The Howard family sold the house to Thomas Sutton in 1611. He was the wealthiest commoner in England having made his money from a successful property portfolio and entering the business of usury, which became legal in England in the 1570s. He had no legitimate children and left his fortune to charity. His money was used to turn Charterhouse into a hospital for the poor, provide 40 places for poor boys to be schooled and to provide a retirement home for single or widowed men over 50-years of age who had fallen on hard times.
The school grew larger until it had 260 boys, before relocating to another part of England. However, the almshouse for 'Brothers' (from 2017, single women are also allowed to apply for placement) remains on site, as does the infirmary which provides care until the end of the residents' days.
I spy with my little eye... Close inspection of the brickwork reveals the letters 'IH' and possibly a J at the end. There are several theories as to the meaning of these 'hidden' letters that are discussed during the tour. Photo: Nicole James
Sutton's fortune has sustained the charity since 1611. The charity faced challenges in the Great Financial Crisis of 2008 and while there is enough money to house and care for the 60 Brothers and some scholarships issued by the school, there is not enough money to fund the upkeep of the buildings themselves. Hence we all have the opportunity to go on an informative tour of this living part of English history.
The Charterhouse is a 3-minute walk from Barbican tube station. Click here for directions. If you are feeling peckish after the tour, Le Cafe du Marche is just around the corner at 22 Charterhouse Square.
Washhouse Court, so called because the washing area was located here. It is still used as a laundry today. Photo: Nicole James
To book a tour led by a historian or one of the Brothers themselves, click here. Allow 1.5-2 hours for the one-hour guided walk through the various buildings, as well as extra time at the end to explore the free museum.

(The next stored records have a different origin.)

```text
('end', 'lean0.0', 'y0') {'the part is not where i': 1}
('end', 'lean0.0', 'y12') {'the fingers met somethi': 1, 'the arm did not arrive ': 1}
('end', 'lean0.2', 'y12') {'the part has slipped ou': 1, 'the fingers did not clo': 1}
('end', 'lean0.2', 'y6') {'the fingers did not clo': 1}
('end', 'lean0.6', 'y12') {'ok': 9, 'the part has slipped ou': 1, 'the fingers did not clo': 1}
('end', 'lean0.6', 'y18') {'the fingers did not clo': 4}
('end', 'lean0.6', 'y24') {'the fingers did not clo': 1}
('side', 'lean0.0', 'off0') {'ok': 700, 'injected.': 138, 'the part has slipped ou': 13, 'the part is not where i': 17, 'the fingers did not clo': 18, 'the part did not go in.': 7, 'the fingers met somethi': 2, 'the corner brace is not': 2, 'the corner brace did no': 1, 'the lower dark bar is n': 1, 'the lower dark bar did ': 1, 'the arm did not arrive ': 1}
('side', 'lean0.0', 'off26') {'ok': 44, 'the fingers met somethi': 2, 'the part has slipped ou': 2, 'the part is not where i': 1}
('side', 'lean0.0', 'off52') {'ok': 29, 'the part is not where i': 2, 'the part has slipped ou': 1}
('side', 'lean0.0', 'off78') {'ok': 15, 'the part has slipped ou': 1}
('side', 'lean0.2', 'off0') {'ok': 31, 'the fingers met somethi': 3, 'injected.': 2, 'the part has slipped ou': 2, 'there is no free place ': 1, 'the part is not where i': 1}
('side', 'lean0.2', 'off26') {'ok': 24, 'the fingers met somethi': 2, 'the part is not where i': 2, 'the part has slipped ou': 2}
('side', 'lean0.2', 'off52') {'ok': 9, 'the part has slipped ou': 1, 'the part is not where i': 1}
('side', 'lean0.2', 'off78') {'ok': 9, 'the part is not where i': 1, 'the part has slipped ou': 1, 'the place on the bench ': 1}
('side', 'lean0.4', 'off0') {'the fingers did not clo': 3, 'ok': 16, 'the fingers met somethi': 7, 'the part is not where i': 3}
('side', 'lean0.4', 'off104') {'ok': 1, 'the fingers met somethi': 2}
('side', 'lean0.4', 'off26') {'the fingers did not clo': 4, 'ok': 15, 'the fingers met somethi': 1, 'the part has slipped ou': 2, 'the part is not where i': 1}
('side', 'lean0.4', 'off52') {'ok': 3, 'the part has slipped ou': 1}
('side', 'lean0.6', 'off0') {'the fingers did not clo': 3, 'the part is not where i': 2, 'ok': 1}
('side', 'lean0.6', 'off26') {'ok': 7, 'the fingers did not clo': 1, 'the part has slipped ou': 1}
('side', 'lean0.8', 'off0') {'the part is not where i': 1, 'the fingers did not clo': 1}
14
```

The recent Crossrail construction unearthed some Black Death victims, and one of the skeletons is on display in the museum. Examination of the bones concluded this was an 18-25-year-old man who perished from bubonic plague, had terrible teeth and moved from the East of the UK to London around age five. I didn't take a photo of the skeleton as it seemed disrespectful, plus it is intriguing to see it in the flesh so to speak.